L’Italia ripudia la guerra come strumento di offesa alla libertà degli altri popoli e come mezzo di risoluzione delle controversie internazionali; consente, in condizioni di parità con gli altri Stati, alle limitazioni di sovranità necessarie ad un ordinamento che assicuri la pace e la giustizia fra le Nazioni; promuove e favorisce le organizzazioni internazionali rivolte a tale scopo.
Giorgia Testasecca 4AS
Le Notti Bianche di F. Dostoevskij
“Biografia di un sognatore”
di Isabella Mechelli, 3 BL
“Era una notte incantevole, una di quelle notti che succedono solo se si è giovani”
Così si apre uno dei racconti più celebri di Fedor Dostoevskij, “Le notti bianche”, pubblicato per la prima volta nel 1848.

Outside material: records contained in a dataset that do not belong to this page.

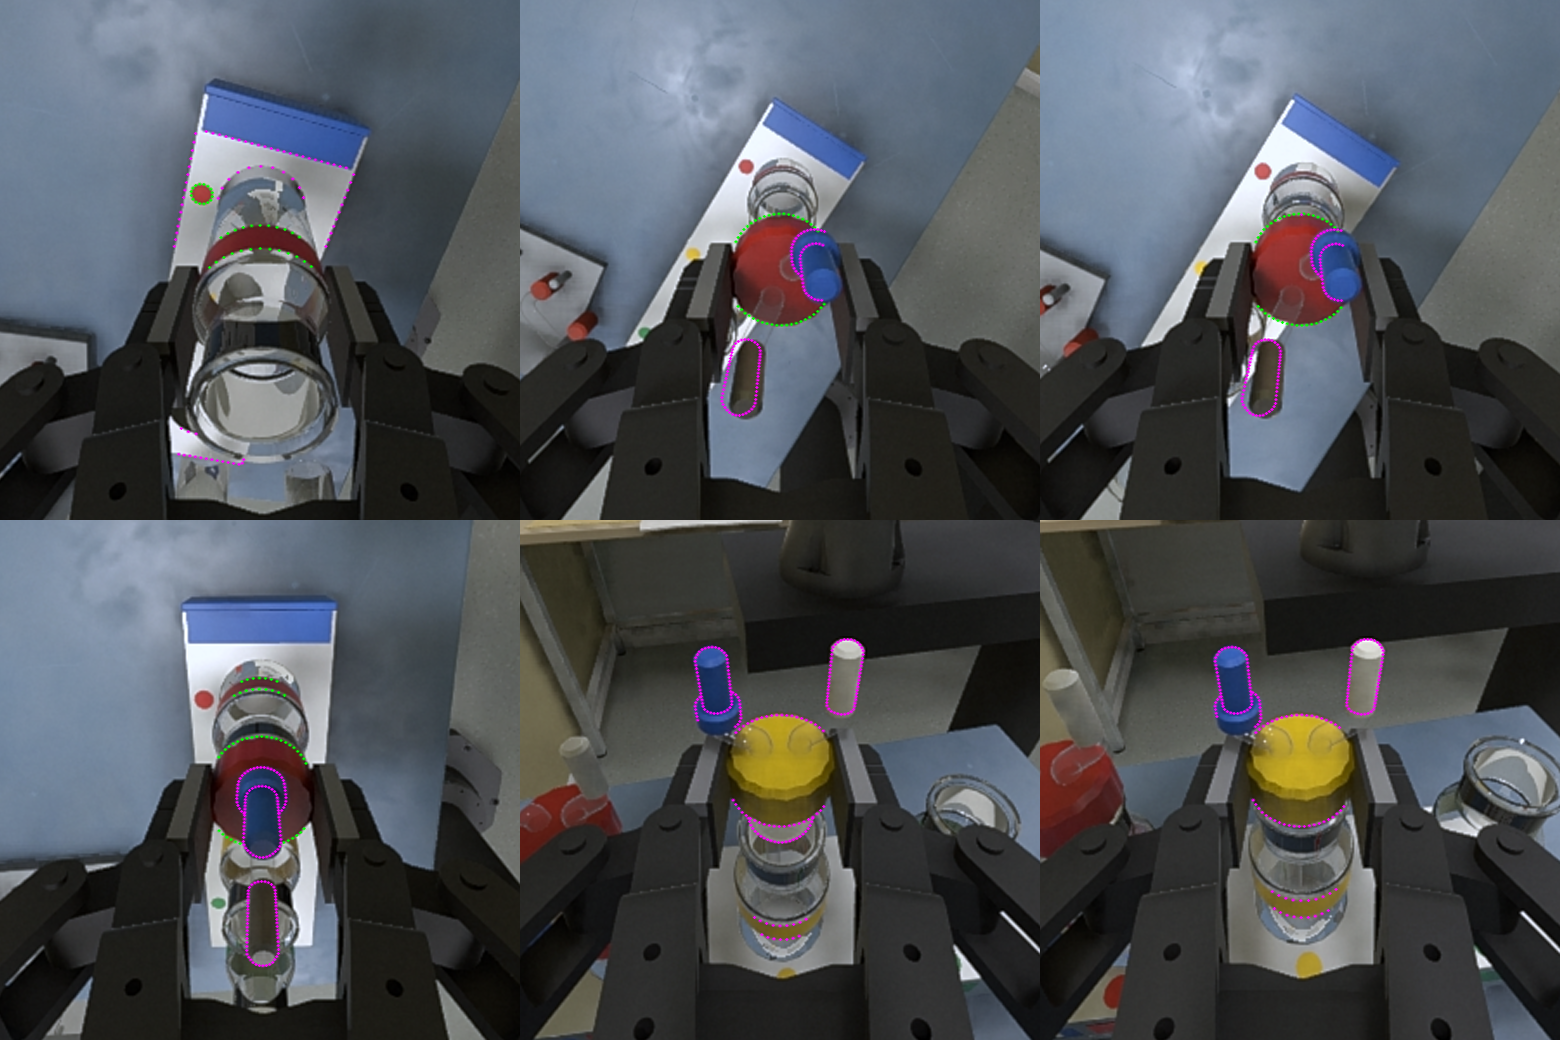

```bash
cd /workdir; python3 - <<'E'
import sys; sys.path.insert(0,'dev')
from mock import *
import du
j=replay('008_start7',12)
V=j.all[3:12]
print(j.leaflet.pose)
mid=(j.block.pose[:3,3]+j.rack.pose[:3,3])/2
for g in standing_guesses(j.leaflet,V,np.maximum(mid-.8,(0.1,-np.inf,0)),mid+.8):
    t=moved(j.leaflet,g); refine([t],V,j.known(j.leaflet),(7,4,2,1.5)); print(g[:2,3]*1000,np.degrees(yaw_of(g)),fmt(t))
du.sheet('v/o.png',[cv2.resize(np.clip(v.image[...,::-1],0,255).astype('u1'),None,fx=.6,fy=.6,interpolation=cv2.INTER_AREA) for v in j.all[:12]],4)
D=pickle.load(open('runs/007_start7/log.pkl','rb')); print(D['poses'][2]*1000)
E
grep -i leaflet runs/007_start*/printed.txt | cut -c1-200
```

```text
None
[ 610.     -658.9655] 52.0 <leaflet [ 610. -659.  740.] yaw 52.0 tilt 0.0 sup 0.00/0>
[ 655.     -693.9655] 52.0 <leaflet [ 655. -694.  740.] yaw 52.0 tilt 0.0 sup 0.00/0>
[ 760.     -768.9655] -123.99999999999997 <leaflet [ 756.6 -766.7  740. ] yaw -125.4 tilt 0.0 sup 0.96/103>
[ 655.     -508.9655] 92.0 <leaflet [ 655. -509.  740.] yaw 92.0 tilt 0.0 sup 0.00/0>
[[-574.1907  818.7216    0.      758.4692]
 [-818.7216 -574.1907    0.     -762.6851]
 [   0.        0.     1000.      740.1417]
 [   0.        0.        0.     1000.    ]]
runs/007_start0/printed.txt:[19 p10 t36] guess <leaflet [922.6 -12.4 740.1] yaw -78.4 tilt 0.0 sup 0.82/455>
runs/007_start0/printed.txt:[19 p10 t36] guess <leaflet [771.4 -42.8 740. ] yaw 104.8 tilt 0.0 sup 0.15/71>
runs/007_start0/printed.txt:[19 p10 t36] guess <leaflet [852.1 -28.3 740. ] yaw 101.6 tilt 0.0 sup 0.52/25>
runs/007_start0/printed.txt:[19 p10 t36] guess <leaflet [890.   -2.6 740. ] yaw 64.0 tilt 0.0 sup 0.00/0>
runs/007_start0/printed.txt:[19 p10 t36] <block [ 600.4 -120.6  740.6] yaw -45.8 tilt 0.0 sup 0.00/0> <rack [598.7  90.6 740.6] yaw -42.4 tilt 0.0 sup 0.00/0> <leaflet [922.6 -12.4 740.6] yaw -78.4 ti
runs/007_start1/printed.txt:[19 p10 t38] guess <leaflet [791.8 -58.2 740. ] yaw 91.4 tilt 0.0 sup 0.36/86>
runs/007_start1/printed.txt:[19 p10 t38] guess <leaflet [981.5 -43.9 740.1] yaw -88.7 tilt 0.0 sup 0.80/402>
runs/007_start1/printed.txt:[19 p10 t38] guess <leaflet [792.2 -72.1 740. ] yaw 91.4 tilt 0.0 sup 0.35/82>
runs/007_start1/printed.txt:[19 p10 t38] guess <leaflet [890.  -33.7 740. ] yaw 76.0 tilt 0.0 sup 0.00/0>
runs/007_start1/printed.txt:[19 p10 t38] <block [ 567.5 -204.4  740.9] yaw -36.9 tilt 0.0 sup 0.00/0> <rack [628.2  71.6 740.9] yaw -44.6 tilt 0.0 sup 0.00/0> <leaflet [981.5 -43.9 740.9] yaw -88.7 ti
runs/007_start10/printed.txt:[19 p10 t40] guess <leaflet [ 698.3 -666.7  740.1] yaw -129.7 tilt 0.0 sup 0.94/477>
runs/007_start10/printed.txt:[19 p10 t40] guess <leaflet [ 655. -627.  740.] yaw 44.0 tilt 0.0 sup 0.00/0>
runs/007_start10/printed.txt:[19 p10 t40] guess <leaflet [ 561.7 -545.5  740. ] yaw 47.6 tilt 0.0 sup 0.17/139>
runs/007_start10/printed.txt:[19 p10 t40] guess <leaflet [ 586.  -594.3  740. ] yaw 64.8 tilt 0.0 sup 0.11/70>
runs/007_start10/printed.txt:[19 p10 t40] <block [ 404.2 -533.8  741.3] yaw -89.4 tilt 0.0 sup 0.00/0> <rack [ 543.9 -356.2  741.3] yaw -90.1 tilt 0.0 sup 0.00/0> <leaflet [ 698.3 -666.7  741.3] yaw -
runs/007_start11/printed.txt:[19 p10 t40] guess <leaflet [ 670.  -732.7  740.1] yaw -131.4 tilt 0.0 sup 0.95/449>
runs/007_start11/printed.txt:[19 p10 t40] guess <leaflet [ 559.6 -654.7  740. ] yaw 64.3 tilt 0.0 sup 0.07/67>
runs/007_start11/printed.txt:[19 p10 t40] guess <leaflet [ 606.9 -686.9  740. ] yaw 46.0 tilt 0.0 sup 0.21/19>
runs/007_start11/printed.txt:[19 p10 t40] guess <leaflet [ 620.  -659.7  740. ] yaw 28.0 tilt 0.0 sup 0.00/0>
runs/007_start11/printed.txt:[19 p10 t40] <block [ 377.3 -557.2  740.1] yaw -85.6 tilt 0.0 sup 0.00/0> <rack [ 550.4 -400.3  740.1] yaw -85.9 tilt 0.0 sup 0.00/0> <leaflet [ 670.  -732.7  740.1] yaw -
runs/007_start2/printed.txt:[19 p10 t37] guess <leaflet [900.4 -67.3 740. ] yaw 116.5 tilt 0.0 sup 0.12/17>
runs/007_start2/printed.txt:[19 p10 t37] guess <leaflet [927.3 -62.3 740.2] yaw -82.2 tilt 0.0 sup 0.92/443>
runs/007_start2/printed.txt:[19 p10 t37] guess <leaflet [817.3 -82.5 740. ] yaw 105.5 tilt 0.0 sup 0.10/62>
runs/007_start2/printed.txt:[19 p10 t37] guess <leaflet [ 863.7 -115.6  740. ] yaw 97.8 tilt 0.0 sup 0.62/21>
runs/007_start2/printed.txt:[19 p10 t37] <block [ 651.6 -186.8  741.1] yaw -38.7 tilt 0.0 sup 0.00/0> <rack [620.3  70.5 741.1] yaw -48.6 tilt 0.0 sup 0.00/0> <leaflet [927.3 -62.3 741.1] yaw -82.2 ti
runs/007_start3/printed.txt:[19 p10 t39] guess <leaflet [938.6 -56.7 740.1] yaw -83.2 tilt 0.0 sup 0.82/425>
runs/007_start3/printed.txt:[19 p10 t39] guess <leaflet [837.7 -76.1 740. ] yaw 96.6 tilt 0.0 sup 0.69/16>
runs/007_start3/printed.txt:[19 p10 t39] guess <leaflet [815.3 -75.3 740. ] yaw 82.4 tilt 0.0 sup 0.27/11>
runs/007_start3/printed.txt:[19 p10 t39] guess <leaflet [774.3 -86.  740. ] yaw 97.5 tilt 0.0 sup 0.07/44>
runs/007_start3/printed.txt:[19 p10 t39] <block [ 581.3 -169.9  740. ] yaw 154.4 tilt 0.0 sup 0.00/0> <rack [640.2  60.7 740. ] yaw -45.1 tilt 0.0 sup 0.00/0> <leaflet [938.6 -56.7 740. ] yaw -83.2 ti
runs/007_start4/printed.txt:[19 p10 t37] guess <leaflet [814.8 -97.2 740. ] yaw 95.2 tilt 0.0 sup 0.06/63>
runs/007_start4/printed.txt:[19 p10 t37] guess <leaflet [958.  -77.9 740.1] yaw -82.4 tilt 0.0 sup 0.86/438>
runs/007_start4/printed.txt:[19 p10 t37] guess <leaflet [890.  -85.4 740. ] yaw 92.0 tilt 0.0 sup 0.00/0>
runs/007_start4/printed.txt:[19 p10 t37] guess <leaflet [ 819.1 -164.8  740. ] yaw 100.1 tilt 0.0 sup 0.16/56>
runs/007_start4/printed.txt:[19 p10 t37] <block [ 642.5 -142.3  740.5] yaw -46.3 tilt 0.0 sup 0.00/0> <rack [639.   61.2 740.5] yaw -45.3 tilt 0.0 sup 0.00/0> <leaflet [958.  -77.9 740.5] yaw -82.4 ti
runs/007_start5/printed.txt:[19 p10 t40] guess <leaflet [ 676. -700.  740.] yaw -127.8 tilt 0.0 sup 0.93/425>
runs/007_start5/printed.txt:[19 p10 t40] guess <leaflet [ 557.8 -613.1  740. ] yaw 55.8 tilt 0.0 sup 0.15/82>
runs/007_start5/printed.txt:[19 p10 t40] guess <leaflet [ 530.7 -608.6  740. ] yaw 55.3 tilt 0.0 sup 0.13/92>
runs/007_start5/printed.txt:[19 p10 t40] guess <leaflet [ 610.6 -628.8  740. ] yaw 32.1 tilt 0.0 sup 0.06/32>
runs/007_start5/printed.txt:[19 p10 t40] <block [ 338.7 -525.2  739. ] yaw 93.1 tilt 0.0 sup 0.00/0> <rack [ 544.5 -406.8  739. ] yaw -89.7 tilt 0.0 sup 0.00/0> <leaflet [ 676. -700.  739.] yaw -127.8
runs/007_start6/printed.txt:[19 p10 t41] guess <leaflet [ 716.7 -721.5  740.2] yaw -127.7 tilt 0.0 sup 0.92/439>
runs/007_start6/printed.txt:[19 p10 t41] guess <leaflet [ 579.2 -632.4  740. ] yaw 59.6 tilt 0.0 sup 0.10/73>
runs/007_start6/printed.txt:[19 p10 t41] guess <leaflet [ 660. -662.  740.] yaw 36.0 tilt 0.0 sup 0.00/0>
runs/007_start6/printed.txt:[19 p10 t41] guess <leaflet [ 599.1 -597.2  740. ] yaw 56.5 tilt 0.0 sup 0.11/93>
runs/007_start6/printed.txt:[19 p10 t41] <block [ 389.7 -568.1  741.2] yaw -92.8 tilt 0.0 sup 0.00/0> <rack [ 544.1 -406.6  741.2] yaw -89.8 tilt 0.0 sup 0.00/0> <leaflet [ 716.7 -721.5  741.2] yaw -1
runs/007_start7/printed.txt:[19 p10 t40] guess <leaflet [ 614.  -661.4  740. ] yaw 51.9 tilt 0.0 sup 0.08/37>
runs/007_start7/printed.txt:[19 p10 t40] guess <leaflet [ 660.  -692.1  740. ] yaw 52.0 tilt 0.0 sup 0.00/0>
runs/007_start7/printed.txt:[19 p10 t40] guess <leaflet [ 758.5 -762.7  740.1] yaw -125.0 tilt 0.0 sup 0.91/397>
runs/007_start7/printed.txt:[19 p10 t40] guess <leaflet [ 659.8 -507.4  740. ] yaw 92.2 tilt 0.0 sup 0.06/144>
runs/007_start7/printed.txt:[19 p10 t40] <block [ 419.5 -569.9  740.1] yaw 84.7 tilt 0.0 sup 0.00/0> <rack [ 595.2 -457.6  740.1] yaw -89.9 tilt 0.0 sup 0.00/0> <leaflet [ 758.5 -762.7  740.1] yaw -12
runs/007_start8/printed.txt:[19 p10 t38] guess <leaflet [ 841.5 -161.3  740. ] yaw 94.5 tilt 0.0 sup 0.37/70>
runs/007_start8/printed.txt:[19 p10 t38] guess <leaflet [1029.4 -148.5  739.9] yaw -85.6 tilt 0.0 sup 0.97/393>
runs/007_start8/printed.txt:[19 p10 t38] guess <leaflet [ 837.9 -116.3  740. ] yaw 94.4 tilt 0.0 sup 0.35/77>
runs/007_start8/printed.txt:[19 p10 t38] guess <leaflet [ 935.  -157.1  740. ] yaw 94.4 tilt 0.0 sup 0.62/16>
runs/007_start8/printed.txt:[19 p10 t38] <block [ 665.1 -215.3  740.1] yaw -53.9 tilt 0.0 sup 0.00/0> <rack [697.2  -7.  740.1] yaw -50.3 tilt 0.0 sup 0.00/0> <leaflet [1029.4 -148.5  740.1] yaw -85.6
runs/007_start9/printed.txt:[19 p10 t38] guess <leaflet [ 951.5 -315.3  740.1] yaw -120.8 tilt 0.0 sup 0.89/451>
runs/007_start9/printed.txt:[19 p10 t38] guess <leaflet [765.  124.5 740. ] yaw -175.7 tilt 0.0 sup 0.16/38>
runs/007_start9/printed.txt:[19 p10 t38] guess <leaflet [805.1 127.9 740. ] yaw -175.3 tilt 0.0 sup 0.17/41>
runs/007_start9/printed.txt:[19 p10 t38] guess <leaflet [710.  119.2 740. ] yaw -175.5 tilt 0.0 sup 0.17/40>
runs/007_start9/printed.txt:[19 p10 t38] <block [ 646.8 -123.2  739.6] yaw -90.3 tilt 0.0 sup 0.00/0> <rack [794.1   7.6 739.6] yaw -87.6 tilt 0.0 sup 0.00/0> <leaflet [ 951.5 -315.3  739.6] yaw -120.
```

L’autore nasce a Mosca nel 1821, e si spegne a San Pietroburgo, città dove è ambientato il breve romanzo, nel 1881.
Il protagonista è un tipico “sognatore romantico”, che trascorre i suoi giorni in balìa di sogni e illusioni, estraniandosi da qualsiasi tipo di rapporto umano; tuttavia, una notte, si imbatte in una giovane donna, che attraverso il suo turbamento, attraverso il suo pianto, in principio risveglia in lui una profonda compassione, che verrà quasi immediatamente rimpiazzata da un altro sentimento, ben più forte e ben più terribile, che lo costringerà ad abbandonare il suo “regno delle fantasticherie”, e ad aprirsi all’avventura della vita: l’amore.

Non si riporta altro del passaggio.